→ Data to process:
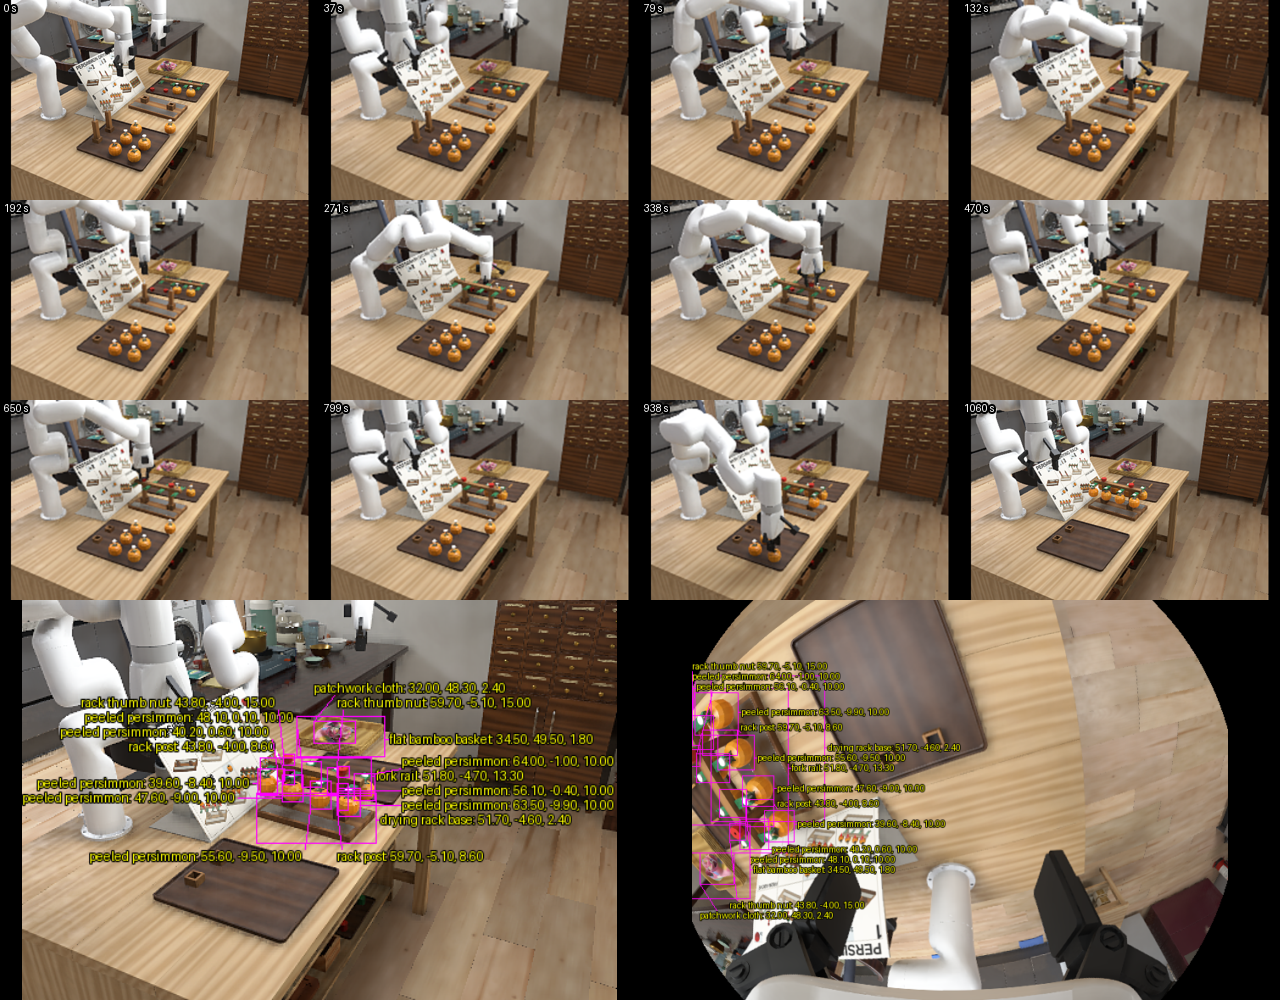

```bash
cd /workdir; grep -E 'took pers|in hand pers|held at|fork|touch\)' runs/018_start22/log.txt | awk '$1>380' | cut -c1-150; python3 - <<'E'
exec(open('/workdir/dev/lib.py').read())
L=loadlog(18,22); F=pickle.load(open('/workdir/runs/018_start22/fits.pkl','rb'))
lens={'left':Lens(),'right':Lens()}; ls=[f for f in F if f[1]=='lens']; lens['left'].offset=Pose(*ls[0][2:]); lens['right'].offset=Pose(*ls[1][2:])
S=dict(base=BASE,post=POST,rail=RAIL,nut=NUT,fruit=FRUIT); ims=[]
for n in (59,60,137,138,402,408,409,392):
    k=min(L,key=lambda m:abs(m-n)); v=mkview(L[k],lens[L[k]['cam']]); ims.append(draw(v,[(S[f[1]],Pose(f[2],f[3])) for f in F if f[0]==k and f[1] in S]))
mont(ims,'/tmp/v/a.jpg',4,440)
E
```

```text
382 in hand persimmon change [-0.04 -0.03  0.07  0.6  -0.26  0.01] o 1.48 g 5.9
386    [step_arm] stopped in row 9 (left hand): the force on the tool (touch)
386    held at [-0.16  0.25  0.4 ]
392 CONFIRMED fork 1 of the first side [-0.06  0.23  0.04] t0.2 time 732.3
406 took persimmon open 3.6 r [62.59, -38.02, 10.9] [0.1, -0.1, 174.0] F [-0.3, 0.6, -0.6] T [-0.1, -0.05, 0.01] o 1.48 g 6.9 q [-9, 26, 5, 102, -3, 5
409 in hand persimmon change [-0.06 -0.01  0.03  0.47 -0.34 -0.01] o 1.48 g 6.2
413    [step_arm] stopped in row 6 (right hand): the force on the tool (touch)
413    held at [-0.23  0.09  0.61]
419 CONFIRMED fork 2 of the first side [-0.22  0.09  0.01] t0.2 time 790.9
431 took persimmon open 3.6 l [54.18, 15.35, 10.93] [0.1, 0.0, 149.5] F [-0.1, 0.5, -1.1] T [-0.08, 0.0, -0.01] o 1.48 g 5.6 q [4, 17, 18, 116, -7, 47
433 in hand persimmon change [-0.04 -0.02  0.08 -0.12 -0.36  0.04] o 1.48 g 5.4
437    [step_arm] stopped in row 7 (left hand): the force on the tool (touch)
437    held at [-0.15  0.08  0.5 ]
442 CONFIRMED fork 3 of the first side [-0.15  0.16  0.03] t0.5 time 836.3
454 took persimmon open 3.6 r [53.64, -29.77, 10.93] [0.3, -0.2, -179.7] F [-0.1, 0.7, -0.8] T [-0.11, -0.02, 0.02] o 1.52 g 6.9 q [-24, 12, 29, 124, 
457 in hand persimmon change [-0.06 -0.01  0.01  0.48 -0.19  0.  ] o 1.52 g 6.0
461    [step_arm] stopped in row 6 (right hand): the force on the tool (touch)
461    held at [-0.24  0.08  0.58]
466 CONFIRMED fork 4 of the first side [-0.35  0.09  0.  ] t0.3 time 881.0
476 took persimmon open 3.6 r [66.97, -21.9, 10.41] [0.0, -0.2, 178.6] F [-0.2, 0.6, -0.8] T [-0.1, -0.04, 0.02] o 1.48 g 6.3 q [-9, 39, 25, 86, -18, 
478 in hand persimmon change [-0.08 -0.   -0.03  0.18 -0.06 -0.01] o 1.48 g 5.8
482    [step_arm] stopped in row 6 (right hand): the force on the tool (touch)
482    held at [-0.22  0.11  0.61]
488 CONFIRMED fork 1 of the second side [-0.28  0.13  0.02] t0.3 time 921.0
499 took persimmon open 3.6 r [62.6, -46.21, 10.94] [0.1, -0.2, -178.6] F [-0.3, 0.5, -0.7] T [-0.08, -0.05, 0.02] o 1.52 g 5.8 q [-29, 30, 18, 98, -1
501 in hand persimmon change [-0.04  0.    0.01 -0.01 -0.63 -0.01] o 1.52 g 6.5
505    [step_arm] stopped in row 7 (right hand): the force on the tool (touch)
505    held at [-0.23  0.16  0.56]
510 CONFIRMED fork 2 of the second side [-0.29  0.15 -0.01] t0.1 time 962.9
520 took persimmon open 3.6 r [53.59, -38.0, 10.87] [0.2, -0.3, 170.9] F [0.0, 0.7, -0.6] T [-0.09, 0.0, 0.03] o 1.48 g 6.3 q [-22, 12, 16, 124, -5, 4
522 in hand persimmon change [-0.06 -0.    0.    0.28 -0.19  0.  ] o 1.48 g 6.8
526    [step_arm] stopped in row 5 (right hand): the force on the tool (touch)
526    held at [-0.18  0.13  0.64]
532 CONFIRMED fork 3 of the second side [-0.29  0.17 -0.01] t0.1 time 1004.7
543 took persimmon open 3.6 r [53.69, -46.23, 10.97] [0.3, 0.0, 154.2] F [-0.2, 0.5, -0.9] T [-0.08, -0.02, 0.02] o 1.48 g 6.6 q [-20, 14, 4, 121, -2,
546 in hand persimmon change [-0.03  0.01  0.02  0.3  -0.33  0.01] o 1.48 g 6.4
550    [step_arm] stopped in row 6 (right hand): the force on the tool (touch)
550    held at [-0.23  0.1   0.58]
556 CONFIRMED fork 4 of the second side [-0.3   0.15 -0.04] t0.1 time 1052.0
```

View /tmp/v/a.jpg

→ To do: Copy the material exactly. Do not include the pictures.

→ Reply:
```bash
cd /workdir; grep -E 'took pers|in hand pers|held at|fork|touch\)' runs/018_start22/log.txt | awk '$1>380' | cut -c1-150; python3 - <<'E'
exec(open('/workdir/dev/lib.py').read())
L=loadlog(18,22); F=pickle.load(open('/workdir/runs/018_start22/fits.pkl','rb'))
lens={'left':Lens(),'right':Lens()}; ls=[f for f in F if f[1]=='lens']; lens['left'].offset=Pose(*ls[0][2:]); lens['right'].offset=Pose(*ls[1][2:])
S=dict(base=BASE,post=POST,rail=RAIL,nut=NUT,fruit=FRUIT); ims=[]
for n in (59,60,137,138,402,408,409,392):
    k=min(L,key=lambda m:abs(m-n)); v=mkview(L[k],lens[L[k]['cam']]); ims.append(draw(v,[(S[f[1]],Pose(f[2],f[3])) for f in F if f[0]==k and f[1] in S]))
mont(ims,'/tmp/v/a.jpg',4,440)
E
```

```text
382 in hand persimmon change [-0.04 -0.03  0.07  0.6  -0.26  0.01] o 1.48 g 5.9
386    [step_arm] stopped in row 9 (left hand): the force on the tool (touch)
386    held at [-0.16  0.25  0.4 ]
392 CONFIRMED fork 1 of the first side [-0.06  0.23  0.04] t0.2 time 732.3
406 took persimmon open 3.6 r [62.59, -38.02, 10.9] [0.1, -0.1, 174.0] F [-0.3, 0.6, -0.6] T [-0.1, -0.05, 0.01] o 1.48 g 6.9 q [-9, 26, 5, 102, -3, 5
409 in hand persimmon change [-0.06 -0.01  0.03  0.47 -0.34 -0.01] o 1.48 g 6.2
413    [step_arm] stopped in row 6 (right hand): the force on the tool (touch)
413    held at [-0.23  0.09  0.61]
419 CONFIRMED fork 2 of the first side [-0.22  0.09  0.01] t0.2 time 790.9
431 took persimmon open 3.6 l [54.18, 15.35, 10.93] [0.1, 0.0, 149.5] F [-0.1, 0.5, -1.1] T [-0.08, 0.0, -0.01] o 1.48 g 5.6 q [4, 17, 18, 116, -7, 47
433 in hand persimmon change [-0.04 -0.02  0.08 -0.12 -0.36  0.04] o 1.48 g 5.4
437    [step_arm] stopped in row 7 (left hand): the force on the tool (touch)
437    held at [-0.15  0.08  0.5 ]
442 CONFIRMED fork 3 of the first side [-0.15  0.16  0.03] t0.5 time 836.3
454 took persimmon open 3.6 r [53.64, -29.77, 10.93] [0.3, -0.2, -179.7] F [-0.1, 0.7, -0.8] T [-0.11, -0.02, 0.02] o 1.52 g 6.9 q [-24, 12, 29, 124, 
457 in hand persimmon change [-0.06 -0.01  0.01  0.48 -0.19  0.  ] o 1.52 g 6.0
461    [step_arm] stopped in row 6 (right hand): the force on the tool (touch)
461    held at [-0.24  0.08  0.58]
466 CONFIRMED fork 4 of the first side [-0.35  0.09  0.  ] t0.3 time 881.0
476 took persimmon open 3.6 r [66.97, -21.9, 10.41] [0.0, -0.2, 178.6] F [-0.2, 0.6, -0.8] T [-0.1, -0.04, 0.02] o 1.48 g 6.3 q [-9, 39, 25, 86, -18, 
478 in hand persimmon change [-0.08 -0.   -0.03  0.18 -0.06 -0.01] o 1.48 g 5.8
482    [step_arm] stopped in row 6 (right hand): the force on the tool (touch)
482    held at [-0.22  0.11  0.61]
488 CONFIRMED fork 1 of the second side [-0.28  0.13  0.02] t0.3 time 921.0
499 took persimmon open 3.6 r [62.6, -46.21, 10.94] [0.1, -0.2, -178.6] F [-0.3, 0.5, -0.7] T [-0.08, -0.05, 0.02] o 1.52 g 5.8 q [-29, 30, 18, 98, -1
501 in hand persimmon change [-0.04  0.    0.01 -0.01 -0.63 -0.01] o 1.52 g 6.5
505    [step_arm] stopped in row 7 (right hand): the force on the tool (touch)
505    held at [-0.23  0.16  0.56]
510 CONFIRMED fork 2 of the second side [-0.29  0.15 -0.01] t0.1 time 962.9
520 took persimmon open 3.6 r [53.59, -38.0, 10.87] [0.2, -0.3, 170.9] F [0.0, 0.7, -0.6] T [-0.09, 0.0, 0.03] o 1.48 g 6.3 q [-22, 12, 16, 124, -5, 4
522 in hand persimmon change [-0.06 -0.    0.    0.28 -0.19  0.  ] o 1.48 g 6.8
526    [step_arm] stopped in row 5 (right hand): the force on the tool (touch)
526    held at [-0.18  0.13  0.64]
532 CONFIRMED fork 3 of the second side [-0.29  0.17 -0.01] t0.1 time 1004.7
543 took persimmon open 3.6 r [53.69, -46.23, 10.97] [0.3, 0.0, 154.2] F [-0.2, 0.5, -0.9] T [-0.08, -0.02, 0.02] o 1.48 g 6.6 q [-20, 14, 4, 121, -2,
546 in hand persimmon change [-0.03  0.01  0.02  0.3  -0.33  0.01] o 1.48 g 6.4
550    [step_arm] stopped in row 6 (right hand): the force on the tool (touch)
550    held at [-0.23  0.1   0.58]
556 CONFIRMED fork 4 of the second side [-0.3   0.15 -0.04] t0.1 time 1052.0
```

View /tmp/v/a.jpg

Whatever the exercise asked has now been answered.